Wilson, however, said he views that theory with "mild amusement."

"This is assaulting the forest and extracting part of its biomass," he said. "There aren't many ecosystems in the world that are going to be helped in any way by that."

DellaSala said he agreed with this assessment. As a member of the National Research Council, he recently completed a study of sustainable forestry on non-federal land.

He predicts a three- to four-fold increase in plantation forestry over the next three to four decades due to a surge in demand for pulp and paper.

"The Southern ecosystem just cannot sustain that level of harvest," he said.

"The real bottom line," Wilson said, "is that we're losing too much of America's biodiversity already."

According to recent estimates by The Nature Conservancy, about one percent of America's land and animal species is now extinct, and about one-third are considered vulnerable, Wilson said.
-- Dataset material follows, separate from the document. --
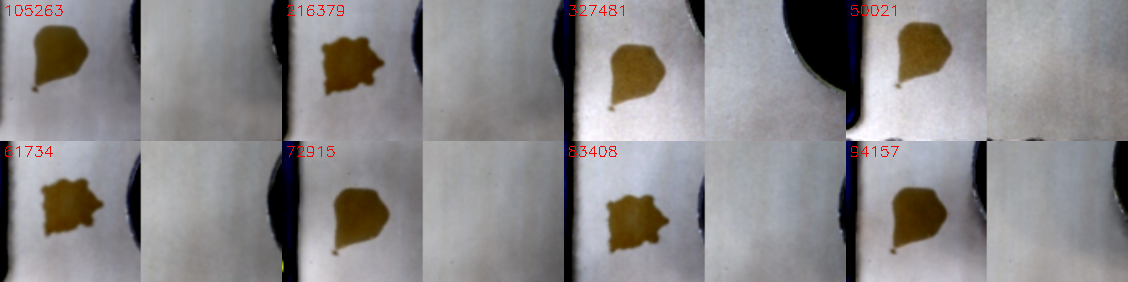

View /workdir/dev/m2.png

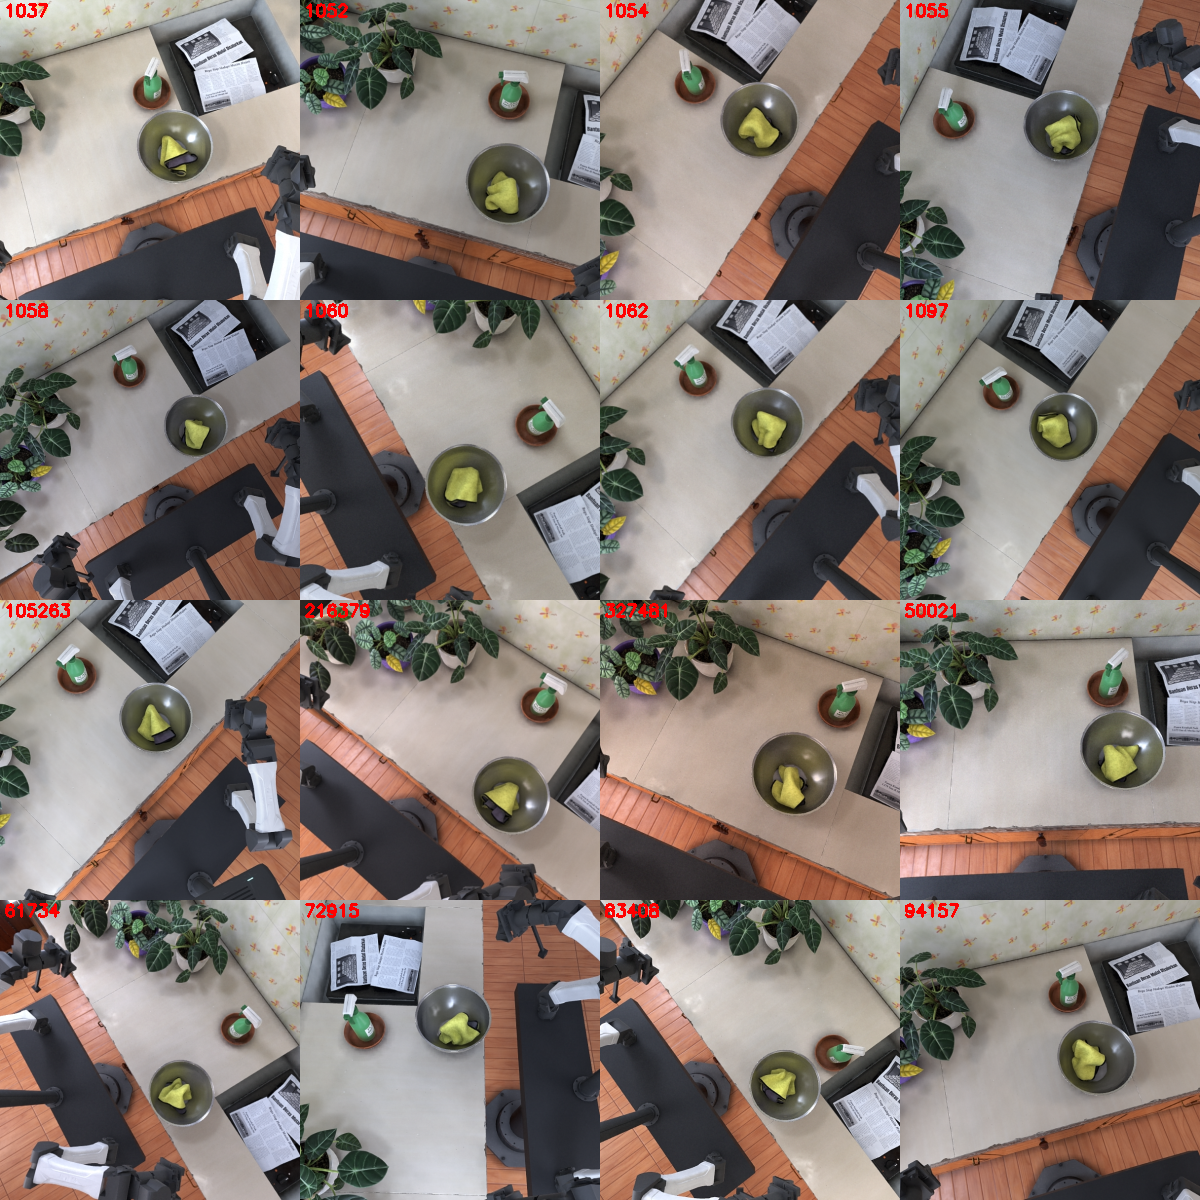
Since the letter was written, there has been some progress, Ellenbogen said. A four-agency team including representatives from the EPA, the U.S. Fish and Wildlife Service, the Tennessee Valley Authority and the U.S. Forest Service has assembled to discuss chip milling and make a full recommendation.

This recommendation may come as soon as November or as late as the end of December. The agencies have not yet committed to a full study.